Monday, August 28, 2023

Twenty-Nine

Twenty nine years holds a lot. Saturday (the 26th of August), Harold and I celebrated our 29th anniversary. I look back and I cant believe it's been 29 years. Years filled with joy, laughter, good times. But also, sadness, heart ache and hard times. I never want to sugar-coat marriage or life. We can look for (and at) the positive, while still being honest and real. Twenty-nine looks like: growing pains-growing up is hard, whether you do it single or married, living apart for work, infertility plus pregnancy loss, health scares, pregnancy, parenthood (lack of sleep), moves, financial hardships, not always agreeing on the next steps for your family but figuring it out anyways, launching kids-and worrying about them a LOT, growing older and reconciling that and all it means, walking through the deaths of parents and grandparents with each other, welcoming grandbabies... And in the midst of all of that there are the day to day things.

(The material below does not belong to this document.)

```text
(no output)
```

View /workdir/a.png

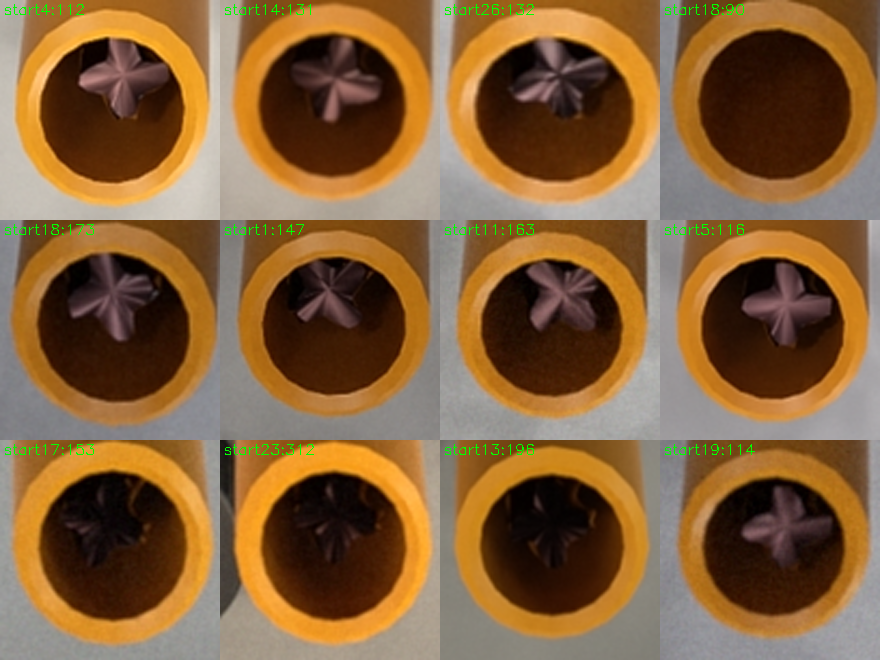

Joking, laughing, hard work, frustrations, trips for ice cream, deep talks, not so deep talks... If I sugarcoat this, if I make it sound like it's all sunshine and snuggles, I would do a disservice to others. This isnt a social media image perfected with filters. Real life is good and bad, happy and sad. I want my kids to know that we love each other and it's not always easy. But it's worth it. That we don't have it perfected but we won't stop trying. That the bad times will pass if you keep choosing to love each other and work at it. We are just two imperfect people choosing to love each other for better or for worse.